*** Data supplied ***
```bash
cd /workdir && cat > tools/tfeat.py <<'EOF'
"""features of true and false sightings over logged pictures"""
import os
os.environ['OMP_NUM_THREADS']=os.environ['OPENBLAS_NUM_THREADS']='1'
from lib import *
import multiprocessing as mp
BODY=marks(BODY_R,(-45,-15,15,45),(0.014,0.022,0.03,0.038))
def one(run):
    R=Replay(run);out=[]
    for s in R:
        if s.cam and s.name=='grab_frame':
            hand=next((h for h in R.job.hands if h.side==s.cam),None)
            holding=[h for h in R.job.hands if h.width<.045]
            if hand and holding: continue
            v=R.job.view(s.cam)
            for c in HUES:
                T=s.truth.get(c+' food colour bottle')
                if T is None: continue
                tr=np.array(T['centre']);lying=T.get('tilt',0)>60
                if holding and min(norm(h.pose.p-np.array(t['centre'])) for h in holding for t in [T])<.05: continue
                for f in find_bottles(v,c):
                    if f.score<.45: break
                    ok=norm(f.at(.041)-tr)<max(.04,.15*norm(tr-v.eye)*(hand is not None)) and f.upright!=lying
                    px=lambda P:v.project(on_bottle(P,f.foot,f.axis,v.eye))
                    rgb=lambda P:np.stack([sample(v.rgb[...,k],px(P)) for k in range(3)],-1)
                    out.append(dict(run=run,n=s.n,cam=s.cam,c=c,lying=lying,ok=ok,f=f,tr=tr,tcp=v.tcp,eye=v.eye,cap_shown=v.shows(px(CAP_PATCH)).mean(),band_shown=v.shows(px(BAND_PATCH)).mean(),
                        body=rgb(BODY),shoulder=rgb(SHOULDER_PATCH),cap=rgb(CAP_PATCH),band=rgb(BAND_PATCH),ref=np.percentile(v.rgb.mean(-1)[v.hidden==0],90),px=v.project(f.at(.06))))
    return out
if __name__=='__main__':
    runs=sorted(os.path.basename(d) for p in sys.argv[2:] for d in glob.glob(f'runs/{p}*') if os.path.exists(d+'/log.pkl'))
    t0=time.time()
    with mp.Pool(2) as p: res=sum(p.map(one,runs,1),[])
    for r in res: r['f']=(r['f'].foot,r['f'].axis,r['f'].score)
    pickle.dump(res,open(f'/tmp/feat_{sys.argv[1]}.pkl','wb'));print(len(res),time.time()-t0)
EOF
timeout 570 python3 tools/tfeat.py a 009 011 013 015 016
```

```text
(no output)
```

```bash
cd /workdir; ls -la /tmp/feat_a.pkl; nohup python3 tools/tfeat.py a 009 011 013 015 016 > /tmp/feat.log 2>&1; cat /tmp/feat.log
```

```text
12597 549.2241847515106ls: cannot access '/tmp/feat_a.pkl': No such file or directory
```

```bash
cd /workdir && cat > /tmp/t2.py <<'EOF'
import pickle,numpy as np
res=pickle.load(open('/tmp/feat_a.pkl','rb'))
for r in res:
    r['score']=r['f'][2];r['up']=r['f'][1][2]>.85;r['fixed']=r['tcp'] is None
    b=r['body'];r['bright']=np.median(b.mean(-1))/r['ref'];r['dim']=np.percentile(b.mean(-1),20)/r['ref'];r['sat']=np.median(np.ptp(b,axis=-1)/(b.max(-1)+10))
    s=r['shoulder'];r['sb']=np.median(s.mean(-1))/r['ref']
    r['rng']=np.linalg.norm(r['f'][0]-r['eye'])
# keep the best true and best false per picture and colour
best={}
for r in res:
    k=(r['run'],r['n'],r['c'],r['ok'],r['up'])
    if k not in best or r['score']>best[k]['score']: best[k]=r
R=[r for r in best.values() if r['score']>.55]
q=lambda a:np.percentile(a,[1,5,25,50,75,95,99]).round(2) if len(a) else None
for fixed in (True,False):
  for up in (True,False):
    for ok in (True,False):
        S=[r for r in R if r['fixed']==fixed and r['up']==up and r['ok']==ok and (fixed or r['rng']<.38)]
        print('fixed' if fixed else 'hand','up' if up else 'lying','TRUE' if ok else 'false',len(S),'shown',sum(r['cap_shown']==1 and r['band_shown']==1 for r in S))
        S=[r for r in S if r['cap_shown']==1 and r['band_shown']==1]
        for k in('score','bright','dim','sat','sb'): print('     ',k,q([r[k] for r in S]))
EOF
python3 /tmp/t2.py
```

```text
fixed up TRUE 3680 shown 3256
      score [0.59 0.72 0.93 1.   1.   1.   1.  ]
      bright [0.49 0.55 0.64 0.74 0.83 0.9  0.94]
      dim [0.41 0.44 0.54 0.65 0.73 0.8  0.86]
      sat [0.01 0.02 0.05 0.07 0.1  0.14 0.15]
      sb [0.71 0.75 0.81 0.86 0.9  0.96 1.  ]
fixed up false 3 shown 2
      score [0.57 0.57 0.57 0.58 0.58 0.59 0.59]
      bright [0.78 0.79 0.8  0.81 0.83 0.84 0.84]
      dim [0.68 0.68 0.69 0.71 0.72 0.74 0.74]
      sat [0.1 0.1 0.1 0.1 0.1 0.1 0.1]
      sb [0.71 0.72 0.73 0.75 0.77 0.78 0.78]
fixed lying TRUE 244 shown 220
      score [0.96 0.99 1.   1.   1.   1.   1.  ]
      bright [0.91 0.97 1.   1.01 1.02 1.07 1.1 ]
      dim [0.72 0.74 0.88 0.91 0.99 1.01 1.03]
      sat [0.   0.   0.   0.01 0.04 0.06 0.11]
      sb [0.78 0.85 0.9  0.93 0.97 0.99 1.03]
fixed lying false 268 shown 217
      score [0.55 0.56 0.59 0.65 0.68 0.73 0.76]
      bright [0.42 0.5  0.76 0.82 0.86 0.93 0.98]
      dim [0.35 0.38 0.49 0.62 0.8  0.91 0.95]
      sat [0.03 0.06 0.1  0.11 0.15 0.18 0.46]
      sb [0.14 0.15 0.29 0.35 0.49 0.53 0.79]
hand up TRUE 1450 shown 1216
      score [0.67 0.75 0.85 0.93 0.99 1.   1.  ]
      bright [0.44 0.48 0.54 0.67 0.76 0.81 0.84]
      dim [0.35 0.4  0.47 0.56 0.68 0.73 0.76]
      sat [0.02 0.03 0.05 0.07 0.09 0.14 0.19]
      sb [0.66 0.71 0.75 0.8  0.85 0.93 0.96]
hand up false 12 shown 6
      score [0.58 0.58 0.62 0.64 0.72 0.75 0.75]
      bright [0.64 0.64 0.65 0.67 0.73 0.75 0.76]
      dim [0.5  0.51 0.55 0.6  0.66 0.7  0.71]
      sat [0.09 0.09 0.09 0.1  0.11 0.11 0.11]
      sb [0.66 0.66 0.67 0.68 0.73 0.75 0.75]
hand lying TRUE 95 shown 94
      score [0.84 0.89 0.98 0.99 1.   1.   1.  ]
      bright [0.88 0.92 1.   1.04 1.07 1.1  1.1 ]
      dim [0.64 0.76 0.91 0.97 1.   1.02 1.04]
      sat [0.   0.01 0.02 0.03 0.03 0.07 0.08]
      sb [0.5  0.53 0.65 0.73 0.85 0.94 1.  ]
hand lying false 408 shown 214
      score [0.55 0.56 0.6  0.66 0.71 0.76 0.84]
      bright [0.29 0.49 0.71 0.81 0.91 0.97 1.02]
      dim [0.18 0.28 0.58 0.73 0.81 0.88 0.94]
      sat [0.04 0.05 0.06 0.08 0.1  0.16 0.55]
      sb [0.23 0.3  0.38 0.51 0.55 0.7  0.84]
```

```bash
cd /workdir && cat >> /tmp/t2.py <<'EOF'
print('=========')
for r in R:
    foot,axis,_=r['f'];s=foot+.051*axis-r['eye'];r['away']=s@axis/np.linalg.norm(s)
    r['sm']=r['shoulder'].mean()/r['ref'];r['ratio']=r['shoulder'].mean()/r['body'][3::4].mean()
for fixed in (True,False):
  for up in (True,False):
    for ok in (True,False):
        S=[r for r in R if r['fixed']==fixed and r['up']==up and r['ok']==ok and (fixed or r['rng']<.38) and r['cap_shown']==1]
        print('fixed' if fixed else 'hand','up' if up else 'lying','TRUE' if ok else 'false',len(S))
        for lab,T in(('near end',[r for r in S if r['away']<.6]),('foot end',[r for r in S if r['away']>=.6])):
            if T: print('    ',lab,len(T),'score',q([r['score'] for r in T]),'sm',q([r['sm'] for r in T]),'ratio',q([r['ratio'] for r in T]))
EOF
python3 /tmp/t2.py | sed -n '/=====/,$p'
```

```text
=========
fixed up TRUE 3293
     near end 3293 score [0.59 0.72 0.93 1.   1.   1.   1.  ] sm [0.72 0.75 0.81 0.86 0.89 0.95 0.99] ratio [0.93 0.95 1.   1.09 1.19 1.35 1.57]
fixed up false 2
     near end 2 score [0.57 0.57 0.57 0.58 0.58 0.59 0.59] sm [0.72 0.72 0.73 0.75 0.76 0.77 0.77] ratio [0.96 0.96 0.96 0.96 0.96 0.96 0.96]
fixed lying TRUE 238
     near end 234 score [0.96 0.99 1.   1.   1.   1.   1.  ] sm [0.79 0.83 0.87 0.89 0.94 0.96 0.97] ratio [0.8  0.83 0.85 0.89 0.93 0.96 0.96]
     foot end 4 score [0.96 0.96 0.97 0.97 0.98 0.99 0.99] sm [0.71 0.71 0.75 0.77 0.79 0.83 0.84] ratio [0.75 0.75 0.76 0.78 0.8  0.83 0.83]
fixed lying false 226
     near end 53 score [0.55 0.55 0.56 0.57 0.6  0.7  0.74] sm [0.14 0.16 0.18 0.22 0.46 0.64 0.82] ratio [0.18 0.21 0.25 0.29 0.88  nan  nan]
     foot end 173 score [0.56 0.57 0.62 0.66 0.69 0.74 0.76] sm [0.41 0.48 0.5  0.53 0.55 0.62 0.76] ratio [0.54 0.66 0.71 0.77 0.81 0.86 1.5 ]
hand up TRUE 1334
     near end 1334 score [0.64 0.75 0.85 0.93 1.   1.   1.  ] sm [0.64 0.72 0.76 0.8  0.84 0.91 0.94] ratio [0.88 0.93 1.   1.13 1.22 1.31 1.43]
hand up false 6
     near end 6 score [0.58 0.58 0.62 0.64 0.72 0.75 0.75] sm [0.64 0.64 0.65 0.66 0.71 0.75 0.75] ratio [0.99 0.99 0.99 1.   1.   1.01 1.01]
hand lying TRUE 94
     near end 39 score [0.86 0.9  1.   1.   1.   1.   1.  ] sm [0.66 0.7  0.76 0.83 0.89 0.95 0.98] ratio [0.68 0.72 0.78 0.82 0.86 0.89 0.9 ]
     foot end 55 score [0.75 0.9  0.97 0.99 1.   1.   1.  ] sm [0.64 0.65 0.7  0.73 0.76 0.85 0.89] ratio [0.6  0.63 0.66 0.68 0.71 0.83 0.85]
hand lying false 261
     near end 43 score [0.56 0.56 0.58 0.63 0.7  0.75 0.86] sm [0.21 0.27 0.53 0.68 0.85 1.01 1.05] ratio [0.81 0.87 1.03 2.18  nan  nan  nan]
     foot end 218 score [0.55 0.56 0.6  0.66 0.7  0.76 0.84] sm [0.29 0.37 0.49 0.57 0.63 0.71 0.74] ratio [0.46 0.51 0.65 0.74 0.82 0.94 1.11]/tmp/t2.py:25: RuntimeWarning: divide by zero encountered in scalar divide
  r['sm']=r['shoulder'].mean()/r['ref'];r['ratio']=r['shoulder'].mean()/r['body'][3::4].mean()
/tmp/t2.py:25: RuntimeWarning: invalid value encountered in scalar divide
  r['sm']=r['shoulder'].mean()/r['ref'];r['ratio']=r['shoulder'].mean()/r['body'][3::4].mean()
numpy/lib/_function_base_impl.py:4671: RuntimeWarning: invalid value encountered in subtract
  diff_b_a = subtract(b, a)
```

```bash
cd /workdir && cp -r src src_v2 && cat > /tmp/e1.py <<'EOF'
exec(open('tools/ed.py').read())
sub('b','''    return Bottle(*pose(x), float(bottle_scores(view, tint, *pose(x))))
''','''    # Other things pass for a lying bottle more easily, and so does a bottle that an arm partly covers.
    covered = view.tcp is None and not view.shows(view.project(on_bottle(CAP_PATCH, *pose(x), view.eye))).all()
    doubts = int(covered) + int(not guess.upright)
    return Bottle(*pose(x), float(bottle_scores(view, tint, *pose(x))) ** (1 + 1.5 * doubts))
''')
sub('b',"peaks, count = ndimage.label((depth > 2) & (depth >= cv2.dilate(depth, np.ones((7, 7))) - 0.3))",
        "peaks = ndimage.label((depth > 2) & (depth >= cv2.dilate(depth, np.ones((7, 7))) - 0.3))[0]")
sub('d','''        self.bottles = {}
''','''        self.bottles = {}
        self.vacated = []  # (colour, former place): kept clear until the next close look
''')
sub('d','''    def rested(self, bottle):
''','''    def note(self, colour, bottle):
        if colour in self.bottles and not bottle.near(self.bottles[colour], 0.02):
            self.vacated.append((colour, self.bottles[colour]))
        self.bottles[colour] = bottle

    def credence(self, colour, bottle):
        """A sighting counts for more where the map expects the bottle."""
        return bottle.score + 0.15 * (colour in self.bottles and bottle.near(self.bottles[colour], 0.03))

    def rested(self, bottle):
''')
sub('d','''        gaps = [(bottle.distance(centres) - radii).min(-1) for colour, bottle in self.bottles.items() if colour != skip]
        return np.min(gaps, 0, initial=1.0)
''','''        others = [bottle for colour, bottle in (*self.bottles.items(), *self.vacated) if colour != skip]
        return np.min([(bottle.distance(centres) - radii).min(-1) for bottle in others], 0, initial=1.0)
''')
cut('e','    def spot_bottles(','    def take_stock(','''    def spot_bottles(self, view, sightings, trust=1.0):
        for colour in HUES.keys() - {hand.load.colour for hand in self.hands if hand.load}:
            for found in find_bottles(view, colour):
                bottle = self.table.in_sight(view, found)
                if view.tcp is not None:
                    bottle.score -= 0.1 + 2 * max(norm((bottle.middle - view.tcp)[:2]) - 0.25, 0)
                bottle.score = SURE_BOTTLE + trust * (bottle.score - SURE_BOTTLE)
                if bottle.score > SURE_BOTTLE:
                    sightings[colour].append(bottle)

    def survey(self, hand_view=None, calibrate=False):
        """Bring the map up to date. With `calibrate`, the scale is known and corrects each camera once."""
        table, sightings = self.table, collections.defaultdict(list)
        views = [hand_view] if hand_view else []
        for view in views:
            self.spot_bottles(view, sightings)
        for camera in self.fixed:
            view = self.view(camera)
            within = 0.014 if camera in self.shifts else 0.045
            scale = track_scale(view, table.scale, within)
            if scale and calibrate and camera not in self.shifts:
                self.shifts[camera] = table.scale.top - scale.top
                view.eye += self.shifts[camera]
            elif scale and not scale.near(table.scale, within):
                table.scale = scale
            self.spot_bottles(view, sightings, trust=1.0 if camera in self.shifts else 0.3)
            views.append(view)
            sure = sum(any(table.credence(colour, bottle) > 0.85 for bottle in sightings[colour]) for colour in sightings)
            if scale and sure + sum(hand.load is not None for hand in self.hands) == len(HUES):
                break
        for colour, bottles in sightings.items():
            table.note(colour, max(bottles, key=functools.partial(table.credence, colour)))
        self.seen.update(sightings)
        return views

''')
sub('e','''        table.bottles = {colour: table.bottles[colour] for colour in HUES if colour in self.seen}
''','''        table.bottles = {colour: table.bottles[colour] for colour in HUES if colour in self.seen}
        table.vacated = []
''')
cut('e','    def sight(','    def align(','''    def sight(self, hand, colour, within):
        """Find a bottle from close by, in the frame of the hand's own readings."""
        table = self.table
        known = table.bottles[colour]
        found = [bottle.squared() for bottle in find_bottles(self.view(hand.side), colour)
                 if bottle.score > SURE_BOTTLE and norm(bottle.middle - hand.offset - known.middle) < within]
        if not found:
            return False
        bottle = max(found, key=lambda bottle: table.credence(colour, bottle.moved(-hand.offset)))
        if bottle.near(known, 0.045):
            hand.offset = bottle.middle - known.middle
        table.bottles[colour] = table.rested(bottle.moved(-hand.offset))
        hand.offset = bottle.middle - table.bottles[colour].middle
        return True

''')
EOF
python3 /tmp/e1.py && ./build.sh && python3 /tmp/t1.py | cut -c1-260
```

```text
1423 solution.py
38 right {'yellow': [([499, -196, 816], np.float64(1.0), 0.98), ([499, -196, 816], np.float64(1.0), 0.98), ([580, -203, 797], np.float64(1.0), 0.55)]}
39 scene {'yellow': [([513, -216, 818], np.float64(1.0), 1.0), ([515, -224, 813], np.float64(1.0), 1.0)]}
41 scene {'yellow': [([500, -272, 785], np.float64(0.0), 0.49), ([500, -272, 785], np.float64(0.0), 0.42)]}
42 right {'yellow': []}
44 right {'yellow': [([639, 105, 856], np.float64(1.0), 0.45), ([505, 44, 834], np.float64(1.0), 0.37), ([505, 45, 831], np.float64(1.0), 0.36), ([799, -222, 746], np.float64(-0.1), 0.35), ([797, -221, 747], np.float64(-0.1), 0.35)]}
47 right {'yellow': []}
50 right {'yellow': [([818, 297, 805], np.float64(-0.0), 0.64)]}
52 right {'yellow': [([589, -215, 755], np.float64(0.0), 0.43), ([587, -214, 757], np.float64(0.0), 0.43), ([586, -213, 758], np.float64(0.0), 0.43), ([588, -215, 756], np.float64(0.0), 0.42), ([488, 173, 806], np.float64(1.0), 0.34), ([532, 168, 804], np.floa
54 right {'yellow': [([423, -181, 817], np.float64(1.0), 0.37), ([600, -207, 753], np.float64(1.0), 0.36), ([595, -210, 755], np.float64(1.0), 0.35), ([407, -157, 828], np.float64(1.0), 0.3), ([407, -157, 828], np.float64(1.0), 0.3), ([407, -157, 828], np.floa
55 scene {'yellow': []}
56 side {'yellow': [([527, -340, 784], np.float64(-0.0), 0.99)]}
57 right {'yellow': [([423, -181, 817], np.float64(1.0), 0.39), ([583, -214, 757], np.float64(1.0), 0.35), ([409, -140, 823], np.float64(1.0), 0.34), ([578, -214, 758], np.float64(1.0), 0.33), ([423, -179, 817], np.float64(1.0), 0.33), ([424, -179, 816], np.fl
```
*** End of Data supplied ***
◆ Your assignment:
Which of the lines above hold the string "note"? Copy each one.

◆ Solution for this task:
''','''    def note(self, colour, bottle):
            table.note(colour, max(bottles, key=functools.partial(table.credence, colour)))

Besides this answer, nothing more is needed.